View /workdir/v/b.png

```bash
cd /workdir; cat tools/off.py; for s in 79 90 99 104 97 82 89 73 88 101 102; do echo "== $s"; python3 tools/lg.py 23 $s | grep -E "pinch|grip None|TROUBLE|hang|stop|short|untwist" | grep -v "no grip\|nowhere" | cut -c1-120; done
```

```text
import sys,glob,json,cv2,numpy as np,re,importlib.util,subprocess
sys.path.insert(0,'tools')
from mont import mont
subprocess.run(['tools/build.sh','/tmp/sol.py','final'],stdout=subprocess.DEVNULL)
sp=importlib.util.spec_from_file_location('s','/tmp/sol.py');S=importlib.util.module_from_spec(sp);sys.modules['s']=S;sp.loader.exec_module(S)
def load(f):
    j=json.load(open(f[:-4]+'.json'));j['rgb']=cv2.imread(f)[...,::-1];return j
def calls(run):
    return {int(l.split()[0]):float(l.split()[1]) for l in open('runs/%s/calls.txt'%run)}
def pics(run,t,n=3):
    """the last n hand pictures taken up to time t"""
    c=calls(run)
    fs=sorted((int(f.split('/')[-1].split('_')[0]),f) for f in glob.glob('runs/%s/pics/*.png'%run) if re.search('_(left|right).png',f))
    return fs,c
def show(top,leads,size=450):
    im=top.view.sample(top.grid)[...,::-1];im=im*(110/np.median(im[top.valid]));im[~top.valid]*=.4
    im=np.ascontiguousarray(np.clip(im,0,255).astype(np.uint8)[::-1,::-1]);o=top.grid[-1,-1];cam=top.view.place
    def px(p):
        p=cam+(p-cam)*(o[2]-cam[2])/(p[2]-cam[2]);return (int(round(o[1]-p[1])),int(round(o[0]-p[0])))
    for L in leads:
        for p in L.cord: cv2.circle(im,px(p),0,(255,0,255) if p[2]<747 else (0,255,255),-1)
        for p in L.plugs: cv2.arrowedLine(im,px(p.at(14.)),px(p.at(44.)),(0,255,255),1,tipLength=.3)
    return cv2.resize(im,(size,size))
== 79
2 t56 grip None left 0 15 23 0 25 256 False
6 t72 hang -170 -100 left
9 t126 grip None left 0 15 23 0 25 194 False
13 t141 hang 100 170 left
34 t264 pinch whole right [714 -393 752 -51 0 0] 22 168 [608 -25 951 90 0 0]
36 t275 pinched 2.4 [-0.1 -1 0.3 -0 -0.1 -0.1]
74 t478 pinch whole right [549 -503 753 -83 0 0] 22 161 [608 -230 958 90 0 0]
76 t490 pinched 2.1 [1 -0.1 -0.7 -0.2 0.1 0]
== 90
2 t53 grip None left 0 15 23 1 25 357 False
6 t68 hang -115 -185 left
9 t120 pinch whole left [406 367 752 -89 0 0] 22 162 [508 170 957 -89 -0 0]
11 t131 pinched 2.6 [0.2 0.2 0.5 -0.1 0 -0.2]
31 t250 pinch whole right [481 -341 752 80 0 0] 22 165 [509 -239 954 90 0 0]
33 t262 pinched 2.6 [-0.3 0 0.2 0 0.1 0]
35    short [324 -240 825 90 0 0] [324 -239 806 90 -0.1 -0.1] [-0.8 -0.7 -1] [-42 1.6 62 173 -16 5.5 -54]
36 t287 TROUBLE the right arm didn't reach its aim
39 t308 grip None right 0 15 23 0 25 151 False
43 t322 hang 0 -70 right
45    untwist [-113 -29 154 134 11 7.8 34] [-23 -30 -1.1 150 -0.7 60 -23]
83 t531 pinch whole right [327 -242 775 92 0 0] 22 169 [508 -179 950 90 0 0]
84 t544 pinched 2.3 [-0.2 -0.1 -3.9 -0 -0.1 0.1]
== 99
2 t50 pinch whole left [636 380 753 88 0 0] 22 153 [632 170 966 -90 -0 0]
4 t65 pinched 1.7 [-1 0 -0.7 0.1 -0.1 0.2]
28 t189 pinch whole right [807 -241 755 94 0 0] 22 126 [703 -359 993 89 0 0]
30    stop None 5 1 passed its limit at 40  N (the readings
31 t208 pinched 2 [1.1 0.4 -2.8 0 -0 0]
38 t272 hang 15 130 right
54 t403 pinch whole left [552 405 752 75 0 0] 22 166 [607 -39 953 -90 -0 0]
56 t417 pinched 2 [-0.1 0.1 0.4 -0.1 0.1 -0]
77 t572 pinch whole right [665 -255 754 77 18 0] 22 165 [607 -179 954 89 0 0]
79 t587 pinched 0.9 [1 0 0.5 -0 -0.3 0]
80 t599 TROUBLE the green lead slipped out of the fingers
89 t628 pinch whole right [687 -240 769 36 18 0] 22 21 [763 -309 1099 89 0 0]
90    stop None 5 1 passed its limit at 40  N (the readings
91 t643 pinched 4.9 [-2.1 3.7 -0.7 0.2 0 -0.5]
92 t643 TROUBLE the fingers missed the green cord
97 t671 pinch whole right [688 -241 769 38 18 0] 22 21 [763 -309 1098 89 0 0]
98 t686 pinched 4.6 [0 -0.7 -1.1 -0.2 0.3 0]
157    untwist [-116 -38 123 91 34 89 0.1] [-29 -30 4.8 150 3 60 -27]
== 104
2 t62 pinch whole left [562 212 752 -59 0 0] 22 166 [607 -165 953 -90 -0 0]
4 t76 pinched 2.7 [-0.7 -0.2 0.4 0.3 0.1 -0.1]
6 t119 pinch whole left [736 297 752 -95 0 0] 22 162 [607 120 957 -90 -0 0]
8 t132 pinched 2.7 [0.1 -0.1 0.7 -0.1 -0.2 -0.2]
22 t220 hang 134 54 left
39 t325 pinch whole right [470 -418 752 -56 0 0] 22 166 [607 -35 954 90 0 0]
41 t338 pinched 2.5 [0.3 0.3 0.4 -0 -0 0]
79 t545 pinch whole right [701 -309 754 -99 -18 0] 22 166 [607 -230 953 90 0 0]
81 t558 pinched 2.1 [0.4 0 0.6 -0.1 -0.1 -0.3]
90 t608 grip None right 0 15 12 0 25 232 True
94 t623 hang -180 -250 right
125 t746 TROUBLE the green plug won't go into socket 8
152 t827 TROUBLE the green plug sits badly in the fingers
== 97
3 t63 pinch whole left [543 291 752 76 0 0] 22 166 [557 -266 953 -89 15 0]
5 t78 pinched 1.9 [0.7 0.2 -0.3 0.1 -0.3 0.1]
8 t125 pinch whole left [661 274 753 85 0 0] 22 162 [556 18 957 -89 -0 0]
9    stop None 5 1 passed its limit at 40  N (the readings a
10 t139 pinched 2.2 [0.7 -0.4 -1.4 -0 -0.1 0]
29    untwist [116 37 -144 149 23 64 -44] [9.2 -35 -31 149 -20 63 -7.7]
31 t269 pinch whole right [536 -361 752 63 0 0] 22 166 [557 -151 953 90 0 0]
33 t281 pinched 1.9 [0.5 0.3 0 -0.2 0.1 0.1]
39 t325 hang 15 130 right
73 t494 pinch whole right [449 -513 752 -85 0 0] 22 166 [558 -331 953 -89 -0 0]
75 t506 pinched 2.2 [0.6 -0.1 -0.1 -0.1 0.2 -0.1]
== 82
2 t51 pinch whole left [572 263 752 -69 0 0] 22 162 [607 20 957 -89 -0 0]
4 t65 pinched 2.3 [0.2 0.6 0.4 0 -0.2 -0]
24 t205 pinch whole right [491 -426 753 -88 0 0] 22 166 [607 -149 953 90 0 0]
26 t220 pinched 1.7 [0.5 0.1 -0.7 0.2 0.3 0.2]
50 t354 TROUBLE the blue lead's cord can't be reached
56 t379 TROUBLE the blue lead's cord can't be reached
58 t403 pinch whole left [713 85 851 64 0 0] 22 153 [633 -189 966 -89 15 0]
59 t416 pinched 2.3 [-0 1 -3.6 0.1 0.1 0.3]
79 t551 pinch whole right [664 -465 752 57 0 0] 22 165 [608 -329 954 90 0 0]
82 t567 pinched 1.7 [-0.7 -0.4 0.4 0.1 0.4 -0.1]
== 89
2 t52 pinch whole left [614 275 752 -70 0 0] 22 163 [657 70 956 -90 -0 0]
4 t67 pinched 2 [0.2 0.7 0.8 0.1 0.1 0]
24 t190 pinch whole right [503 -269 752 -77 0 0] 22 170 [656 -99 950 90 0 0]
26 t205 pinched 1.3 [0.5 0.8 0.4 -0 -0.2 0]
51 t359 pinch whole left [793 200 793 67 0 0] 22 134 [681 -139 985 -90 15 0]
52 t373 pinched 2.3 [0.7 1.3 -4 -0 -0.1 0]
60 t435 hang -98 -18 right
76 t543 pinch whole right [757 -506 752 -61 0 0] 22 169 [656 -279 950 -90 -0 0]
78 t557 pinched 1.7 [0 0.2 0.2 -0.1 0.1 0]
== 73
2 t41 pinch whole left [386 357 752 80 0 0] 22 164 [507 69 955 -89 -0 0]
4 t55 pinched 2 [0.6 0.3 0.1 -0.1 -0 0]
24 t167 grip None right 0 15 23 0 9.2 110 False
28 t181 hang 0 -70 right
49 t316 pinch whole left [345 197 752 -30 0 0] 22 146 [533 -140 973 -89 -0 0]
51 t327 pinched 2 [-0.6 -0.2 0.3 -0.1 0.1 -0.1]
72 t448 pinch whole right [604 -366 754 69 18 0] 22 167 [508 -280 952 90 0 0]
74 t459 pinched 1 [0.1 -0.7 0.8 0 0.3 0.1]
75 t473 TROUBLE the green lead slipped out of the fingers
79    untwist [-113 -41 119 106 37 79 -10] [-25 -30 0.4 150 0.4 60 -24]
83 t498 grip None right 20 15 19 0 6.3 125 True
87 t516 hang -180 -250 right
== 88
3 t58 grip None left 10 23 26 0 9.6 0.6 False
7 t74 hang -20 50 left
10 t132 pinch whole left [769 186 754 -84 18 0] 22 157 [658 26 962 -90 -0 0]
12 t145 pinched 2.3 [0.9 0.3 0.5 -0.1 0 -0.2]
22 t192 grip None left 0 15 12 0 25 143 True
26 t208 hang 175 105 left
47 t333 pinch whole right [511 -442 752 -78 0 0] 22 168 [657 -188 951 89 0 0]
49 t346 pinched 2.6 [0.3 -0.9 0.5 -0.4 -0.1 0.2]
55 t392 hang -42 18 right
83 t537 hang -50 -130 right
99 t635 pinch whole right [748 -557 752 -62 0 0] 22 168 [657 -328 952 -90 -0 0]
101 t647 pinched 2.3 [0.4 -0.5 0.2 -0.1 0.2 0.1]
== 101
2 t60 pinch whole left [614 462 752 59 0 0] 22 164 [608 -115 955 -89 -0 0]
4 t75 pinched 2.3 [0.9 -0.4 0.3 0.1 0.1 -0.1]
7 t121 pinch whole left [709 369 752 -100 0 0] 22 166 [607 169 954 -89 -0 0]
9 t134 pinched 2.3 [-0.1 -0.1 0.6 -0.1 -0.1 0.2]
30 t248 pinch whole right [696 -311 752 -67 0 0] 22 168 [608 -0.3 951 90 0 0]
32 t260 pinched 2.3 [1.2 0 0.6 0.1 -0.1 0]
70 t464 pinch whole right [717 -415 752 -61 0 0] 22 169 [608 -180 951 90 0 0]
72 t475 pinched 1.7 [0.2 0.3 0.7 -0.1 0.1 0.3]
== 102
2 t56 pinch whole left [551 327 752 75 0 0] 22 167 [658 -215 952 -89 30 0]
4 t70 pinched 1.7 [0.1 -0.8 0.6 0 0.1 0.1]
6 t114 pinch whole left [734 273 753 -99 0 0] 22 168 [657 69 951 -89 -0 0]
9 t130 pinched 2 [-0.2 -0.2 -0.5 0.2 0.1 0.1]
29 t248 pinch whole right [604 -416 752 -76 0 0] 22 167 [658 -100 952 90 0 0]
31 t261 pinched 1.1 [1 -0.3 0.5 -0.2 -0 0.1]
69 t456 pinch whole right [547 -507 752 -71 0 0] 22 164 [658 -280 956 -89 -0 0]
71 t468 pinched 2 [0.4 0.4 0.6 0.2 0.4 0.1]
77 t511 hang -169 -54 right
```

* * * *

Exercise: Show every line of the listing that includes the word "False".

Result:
2 t56 grip None left 0 15 23 0 25 256 False
9 t126 grip None left 0 15 23 0 25 194 False
2 t53 grip None left 0 15 23 1 25 357 False
39 t308 grip None right 0 15 23 0 25 151 False
24 t167 grip None right 0 15 23 0 9.2 110 False
3 t58 grip None left 10 23 26 0 9.6 0.6 False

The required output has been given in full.